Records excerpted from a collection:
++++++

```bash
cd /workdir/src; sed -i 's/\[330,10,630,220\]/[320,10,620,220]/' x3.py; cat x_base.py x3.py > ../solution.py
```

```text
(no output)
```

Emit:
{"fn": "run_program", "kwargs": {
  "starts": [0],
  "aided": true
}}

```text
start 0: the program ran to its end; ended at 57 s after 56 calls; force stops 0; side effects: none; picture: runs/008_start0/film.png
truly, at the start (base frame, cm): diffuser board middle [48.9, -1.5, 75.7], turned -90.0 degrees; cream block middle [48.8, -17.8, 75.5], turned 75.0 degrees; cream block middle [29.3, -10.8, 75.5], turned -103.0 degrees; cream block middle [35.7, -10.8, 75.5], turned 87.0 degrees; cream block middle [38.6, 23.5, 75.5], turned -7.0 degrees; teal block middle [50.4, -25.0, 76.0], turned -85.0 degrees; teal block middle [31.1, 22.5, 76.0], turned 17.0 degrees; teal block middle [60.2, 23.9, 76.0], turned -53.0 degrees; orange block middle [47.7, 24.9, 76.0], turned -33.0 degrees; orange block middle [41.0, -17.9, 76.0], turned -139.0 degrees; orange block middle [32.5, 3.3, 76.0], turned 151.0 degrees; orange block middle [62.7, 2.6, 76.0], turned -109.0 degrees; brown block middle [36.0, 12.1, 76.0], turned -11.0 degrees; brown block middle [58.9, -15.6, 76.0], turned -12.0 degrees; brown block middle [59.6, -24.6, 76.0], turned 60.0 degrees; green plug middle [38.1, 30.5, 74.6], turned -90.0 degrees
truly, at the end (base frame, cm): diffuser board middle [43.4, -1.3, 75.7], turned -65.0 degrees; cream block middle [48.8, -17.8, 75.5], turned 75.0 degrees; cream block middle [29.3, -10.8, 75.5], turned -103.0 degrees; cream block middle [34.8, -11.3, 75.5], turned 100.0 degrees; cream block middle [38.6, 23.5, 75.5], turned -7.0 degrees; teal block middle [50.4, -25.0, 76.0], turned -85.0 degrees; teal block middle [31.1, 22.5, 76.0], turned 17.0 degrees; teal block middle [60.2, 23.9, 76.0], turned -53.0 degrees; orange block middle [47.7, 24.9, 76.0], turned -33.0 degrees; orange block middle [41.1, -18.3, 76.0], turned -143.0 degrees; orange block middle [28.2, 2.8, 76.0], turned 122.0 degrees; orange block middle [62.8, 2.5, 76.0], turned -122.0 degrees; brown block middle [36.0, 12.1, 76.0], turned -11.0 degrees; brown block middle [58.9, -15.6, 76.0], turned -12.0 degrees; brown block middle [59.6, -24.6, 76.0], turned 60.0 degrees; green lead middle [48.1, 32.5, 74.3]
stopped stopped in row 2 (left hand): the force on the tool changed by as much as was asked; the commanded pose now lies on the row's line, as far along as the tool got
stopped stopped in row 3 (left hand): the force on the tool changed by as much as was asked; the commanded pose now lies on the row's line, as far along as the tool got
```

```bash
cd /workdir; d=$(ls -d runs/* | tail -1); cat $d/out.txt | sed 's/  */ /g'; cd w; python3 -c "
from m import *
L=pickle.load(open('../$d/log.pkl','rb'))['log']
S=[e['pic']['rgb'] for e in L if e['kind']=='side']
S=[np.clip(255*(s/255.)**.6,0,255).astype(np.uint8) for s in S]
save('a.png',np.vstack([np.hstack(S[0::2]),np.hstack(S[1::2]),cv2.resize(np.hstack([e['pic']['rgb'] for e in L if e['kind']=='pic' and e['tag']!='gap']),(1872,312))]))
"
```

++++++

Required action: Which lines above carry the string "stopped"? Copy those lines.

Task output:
stopped stopped in row 2 (left hand): the force on the tool changed by as much as was asked; the commanded pose now lies on the row's line, as far along as the tool got
stopped stopped in row 3 (left hand): the force on the tool changed by as much as was asked; the commanded pose now lies on the row's line, as far along as the tool got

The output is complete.